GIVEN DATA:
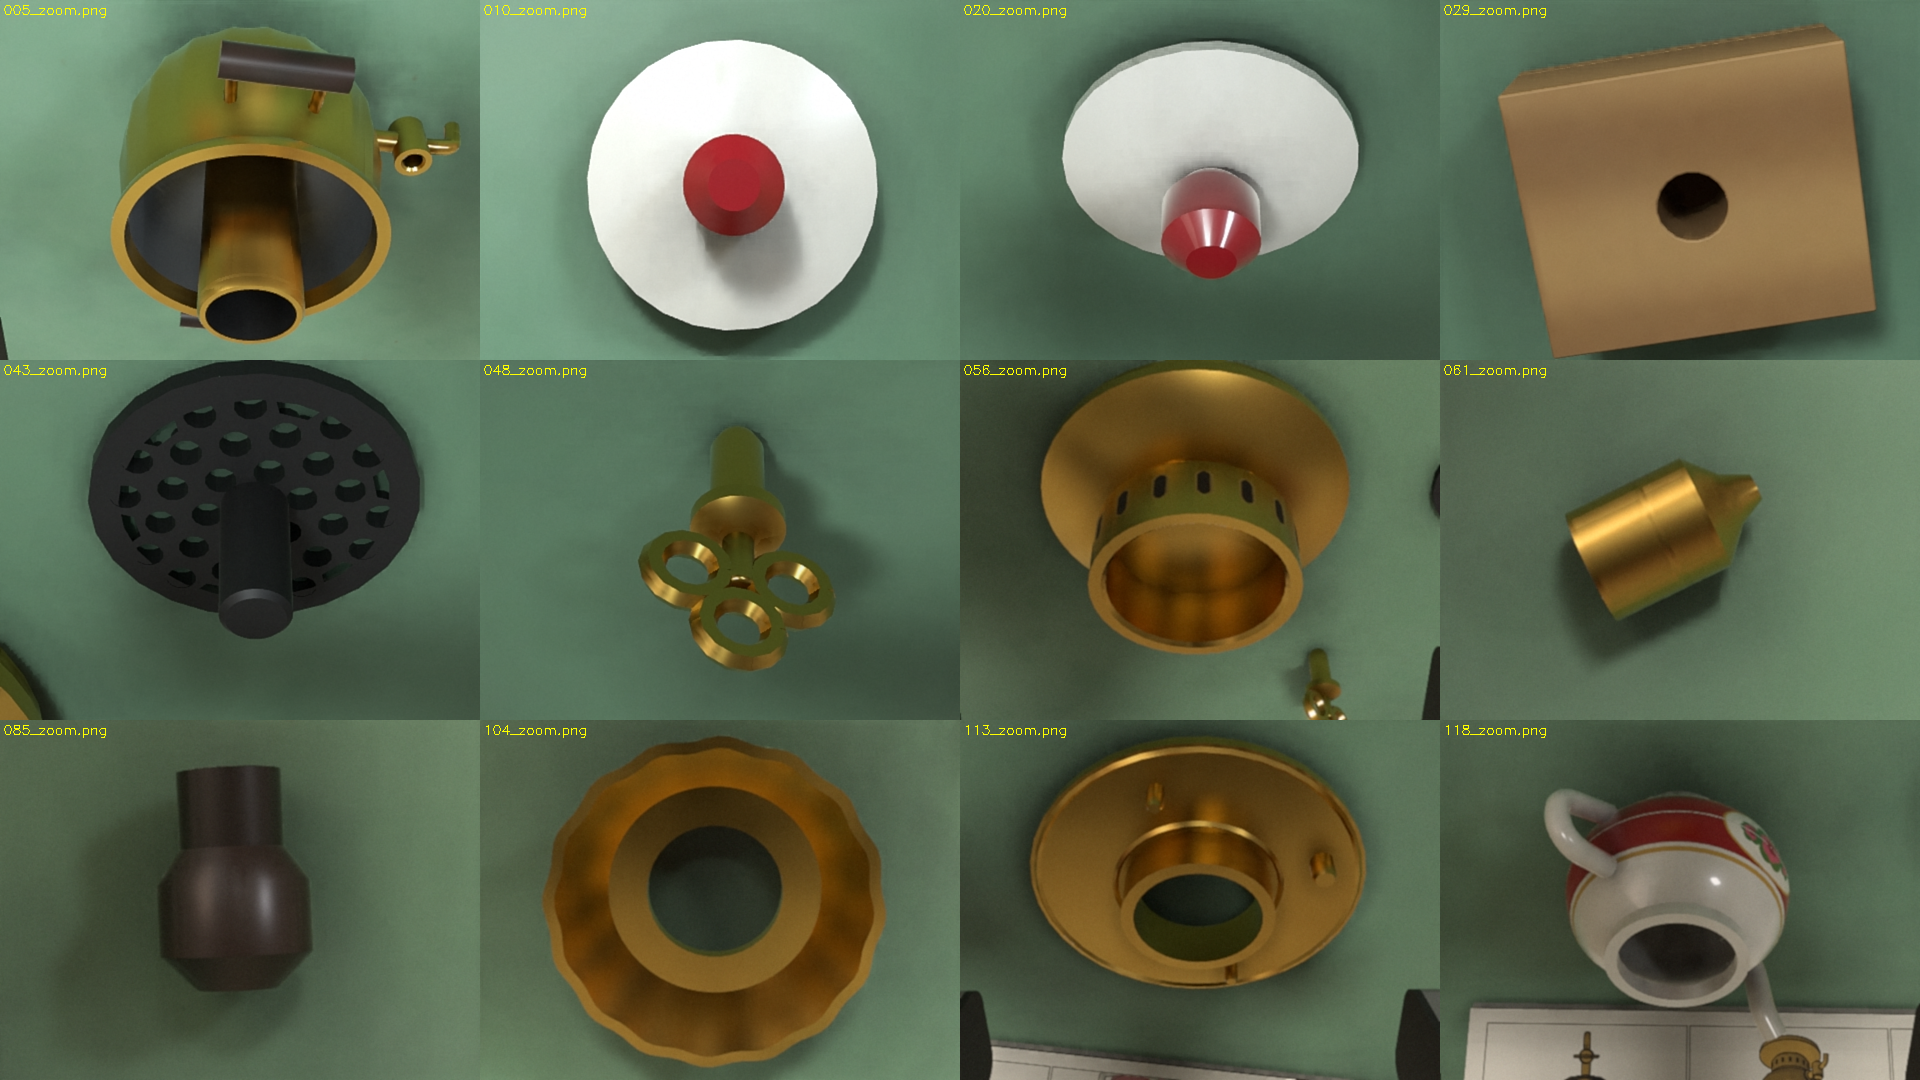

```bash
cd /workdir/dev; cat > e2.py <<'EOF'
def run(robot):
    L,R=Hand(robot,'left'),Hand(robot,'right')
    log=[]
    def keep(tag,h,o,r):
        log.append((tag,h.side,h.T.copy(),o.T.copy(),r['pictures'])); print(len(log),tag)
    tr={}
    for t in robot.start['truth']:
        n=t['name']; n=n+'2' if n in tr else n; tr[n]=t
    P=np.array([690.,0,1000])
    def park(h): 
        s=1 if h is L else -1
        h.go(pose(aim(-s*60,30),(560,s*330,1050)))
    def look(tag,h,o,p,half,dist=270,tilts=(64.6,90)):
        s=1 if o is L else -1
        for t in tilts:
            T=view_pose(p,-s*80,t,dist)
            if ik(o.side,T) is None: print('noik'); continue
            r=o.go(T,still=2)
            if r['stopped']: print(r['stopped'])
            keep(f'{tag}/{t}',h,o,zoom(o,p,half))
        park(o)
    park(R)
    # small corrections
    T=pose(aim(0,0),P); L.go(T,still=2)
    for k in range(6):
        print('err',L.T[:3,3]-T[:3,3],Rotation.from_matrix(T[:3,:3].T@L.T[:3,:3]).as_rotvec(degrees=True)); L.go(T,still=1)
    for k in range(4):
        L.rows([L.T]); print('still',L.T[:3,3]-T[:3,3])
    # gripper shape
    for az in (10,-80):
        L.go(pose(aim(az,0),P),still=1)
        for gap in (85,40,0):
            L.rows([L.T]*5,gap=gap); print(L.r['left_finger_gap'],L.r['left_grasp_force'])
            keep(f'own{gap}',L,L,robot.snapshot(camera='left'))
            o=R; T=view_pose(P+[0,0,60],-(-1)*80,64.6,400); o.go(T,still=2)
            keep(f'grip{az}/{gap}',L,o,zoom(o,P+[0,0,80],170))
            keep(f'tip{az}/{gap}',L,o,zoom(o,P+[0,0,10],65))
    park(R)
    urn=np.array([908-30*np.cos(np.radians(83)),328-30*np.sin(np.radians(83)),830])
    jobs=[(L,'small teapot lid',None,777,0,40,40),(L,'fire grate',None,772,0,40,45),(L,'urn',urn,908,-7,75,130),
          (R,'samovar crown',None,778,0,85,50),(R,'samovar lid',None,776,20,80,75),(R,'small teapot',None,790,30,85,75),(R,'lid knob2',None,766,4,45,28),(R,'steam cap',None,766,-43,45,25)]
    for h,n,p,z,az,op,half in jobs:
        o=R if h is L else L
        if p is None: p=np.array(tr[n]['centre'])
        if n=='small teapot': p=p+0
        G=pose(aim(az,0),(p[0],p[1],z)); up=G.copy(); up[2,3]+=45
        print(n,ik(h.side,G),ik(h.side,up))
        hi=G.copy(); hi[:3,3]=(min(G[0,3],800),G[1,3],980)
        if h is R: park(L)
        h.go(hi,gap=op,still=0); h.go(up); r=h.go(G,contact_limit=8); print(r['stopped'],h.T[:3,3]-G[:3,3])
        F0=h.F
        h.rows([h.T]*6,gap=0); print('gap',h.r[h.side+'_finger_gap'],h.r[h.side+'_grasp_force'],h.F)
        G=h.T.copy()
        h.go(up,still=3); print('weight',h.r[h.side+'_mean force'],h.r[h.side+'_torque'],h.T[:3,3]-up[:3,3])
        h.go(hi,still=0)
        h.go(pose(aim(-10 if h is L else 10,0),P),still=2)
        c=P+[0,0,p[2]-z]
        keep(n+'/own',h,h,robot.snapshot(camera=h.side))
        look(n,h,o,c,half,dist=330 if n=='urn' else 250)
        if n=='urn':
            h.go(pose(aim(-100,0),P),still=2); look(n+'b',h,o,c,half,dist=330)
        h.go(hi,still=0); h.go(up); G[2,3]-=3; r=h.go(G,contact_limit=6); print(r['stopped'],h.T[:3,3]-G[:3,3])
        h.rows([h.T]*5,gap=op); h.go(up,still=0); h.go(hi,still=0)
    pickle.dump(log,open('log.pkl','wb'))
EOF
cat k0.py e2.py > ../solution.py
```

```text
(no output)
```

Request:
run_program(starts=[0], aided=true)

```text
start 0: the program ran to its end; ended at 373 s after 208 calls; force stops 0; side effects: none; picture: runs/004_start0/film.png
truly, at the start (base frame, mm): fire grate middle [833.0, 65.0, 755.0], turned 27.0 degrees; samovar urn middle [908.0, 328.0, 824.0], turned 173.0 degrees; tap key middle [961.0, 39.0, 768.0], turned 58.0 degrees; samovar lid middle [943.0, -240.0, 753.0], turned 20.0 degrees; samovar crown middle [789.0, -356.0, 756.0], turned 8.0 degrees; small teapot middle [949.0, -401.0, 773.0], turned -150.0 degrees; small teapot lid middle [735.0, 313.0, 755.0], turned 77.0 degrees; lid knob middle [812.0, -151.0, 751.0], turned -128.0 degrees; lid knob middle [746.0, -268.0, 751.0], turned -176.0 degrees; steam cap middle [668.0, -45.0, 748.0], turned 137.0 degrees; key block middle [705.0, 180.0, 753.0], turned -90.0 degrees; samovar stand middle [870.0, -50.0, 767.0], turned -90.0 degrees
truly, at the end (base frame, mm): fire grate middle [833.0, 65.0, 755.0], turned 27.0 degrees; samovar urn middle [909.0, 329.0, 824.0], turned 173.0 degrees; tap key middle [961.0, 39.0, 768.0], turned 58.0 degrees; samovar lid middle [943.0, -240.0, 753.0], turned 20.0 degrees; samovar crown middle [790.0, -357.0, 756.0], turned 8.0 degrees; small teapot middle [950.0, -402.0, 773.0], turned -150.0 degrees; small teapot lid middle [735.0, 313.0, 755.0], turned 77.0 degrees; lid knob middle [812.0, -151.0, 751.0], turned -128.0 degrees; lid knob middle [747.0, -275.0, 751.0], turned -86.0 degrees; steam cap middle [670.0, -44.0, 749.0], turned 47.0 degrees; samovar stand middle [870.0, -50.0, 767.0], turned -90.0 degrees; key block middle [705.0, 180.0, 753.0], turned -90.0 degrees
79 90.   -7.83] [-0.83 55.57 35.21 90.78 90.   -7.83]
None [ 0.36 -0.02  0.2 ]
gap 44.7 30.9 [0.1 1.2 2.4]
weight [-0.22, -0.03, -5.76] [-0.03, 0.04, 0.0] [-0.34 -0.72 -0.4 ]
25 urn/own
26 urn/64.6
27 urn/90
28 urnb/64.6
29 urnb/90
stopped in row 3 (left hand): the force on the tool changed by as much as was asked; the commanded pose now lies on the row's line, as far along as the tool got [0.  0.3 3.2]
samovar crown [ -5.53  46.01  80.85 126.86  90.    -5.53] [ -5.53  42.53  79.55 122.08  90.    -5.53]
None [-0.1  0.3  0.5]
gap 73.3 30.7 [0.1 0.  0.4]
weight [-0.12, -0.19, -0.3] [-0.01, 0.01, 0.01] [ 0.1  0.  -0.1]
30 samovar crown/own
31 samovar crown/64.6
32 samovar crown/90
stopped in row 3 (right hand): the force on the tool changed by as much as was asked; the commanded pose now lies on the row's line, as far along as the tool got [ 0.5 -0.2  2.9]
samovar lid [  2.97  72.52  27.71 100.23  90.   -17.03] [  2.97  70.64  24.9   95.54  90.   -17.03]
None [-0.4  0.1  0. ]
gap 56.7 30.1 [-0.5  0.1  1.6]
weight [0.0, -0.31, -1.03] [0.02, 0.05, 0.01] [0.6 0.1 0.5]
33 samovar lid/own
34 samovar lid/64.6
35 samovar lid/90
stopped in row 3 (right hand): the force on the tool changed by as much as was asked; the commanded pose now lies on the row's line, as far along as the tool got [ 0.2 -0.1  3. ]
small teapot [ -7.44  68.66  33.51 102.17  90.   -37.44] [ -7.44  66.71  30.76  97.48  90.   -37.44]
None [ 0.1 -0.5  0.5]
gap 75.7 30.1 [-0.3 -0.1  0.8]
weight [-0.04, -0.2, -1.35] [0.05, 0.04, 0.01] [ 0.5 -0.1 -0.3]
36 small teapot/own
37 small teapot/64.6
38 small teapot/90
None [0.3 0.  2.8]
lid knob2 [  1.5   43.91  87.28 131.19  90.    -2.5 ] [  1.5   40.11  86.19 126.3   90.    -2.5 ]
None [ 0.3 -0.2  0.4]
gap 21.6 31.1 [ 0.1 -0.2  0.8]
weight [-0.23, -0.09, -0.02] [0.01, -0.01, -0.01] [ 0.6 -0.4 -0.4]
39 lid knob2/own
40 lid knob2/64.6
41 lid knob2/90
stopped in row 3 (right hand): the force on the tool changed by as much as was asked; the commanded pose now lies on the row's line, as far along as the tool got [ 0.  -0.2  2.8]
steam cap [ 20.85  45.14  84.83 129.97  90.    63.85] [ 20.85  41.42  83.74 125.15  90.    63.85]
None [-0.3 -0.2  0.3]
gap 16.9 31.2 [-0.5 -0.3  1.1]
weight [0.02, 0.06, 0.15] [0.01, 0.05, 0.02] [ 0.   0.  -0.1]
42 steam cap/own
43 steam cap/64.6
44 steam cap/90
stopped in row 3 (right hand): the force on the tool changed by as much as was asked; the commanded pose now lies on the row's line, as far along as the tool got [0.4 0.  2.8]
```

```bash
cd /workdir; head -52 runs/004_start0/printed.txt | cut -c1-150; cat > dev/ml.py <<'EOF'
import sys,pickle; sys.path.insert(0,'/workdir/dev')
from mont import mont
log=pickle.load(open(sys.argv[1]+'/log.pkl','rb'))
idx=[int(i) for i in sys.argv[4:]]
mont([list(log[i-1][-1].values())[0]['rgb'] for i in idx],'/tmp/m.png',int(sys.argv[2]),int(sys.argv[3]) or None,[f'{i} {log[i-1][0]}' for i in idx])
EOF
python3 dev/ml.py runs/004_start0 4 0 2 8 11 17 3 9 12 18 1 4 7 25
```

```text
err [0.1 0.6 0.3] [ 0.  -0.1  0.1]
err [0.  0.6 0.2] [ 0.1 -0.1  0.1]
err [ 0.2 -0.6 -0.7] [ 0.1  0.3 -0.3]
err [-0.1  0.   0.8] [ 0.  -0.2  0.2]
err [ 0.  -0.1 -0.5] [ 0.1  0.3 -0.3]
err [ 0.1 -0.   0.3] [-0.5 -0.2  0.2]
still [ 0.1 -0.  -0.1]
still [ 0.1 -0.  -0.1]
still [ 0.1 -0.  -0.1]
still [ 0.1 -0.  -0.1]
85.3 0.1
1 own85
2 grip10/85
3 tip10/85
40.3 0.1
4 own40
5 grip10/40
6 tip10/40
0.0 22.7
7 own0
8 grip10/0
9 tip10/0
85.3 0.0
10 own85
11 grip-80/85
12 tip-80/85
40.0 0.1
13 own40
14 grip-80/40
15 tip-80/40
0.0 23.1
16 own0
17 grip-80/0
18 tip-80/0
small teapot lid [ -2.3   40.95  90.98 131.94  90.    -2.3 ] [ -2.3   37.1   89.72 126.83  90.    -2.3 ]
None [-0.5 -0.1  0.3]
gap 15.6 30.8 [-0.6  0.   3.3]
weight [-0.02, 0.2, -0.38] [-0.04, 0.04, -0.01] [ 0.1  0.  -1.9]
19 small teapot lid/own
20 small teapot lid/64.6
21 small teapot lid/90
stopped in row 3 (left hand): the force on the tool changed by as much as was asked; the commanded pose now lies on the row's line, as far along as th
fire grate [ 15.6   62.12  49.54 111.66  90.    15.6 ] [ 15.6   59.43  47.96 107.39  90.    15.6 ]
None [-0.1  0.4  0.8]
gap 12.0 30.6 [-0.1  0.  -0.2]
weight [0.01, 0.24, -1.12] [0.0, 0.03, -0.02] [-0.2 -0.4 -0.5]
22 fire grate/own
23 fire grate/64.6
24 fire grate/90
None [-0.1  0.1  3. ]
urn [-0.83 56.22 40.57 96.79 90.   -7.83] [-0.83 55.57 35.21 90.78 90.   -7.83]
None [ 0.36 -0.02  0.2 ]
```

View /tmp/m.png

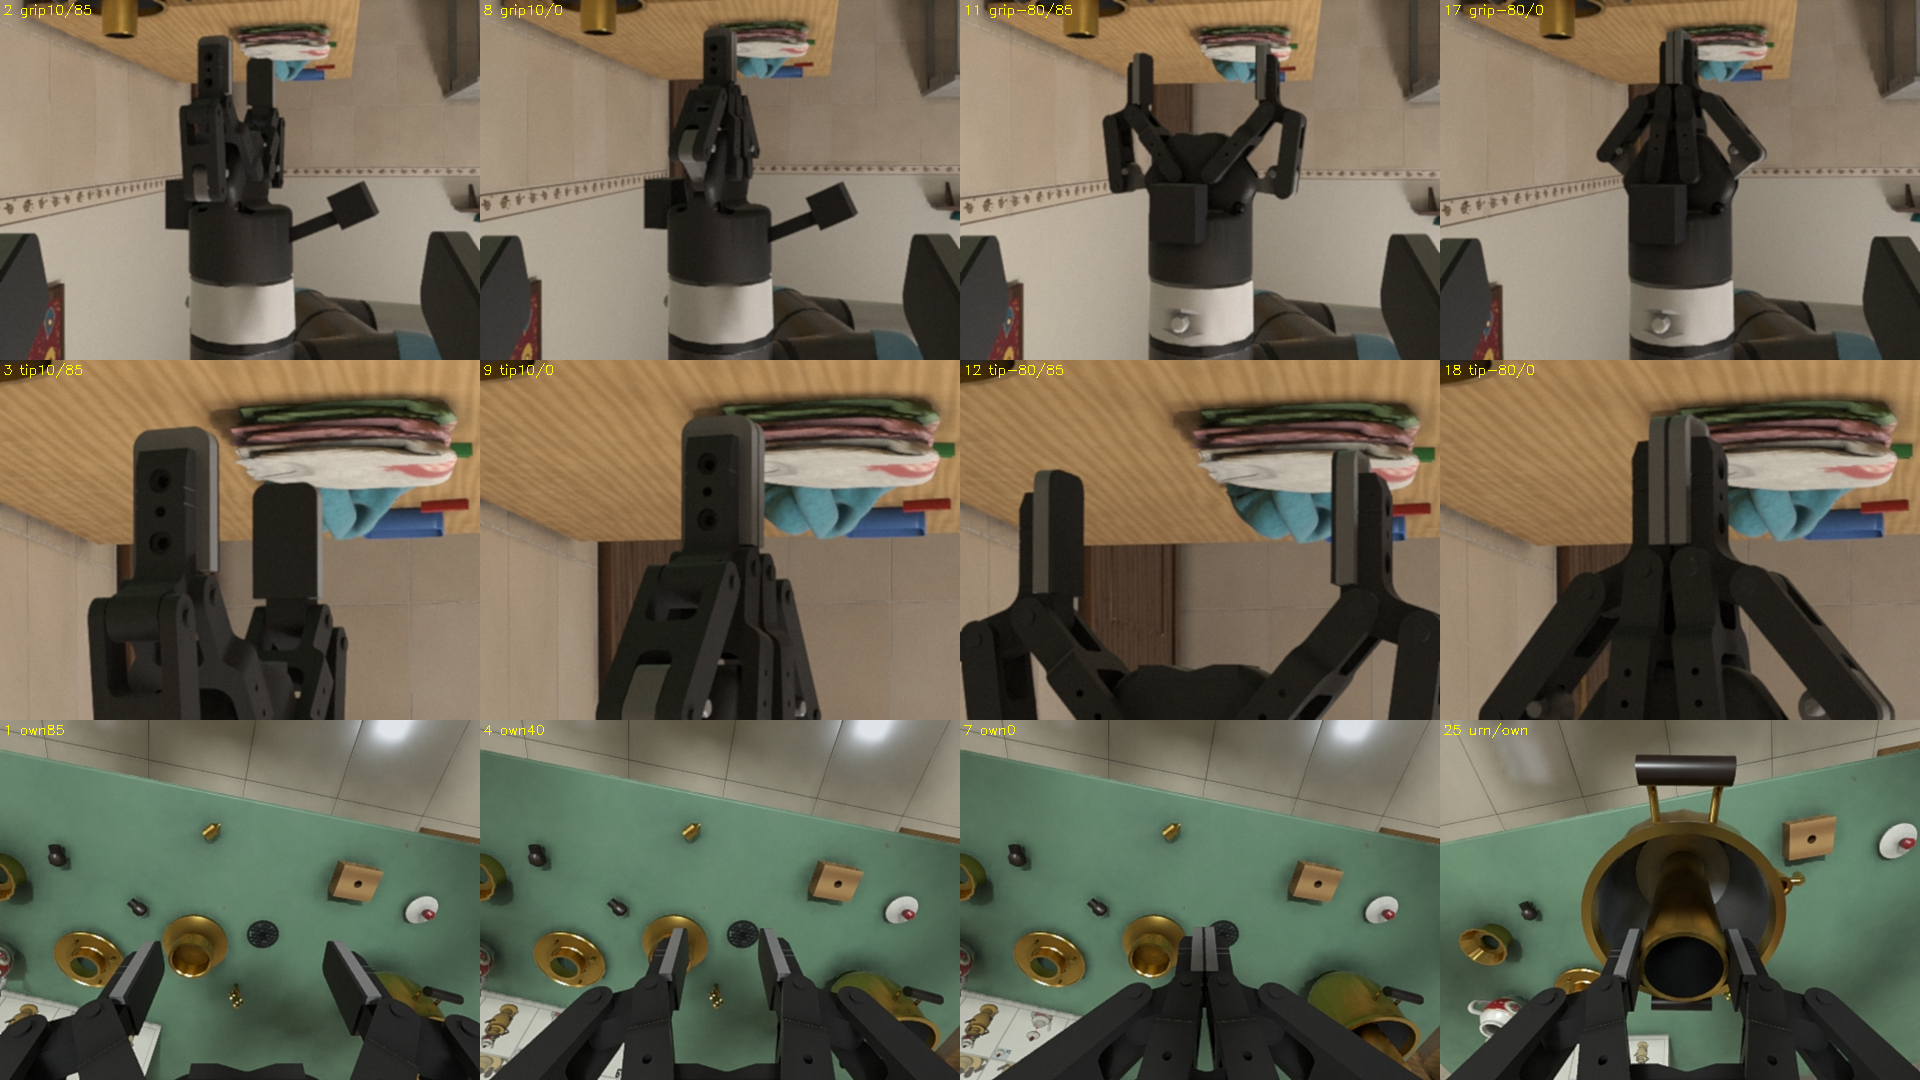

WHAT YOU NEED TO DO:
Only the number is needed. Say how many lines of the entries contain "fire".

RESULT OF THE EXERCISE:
7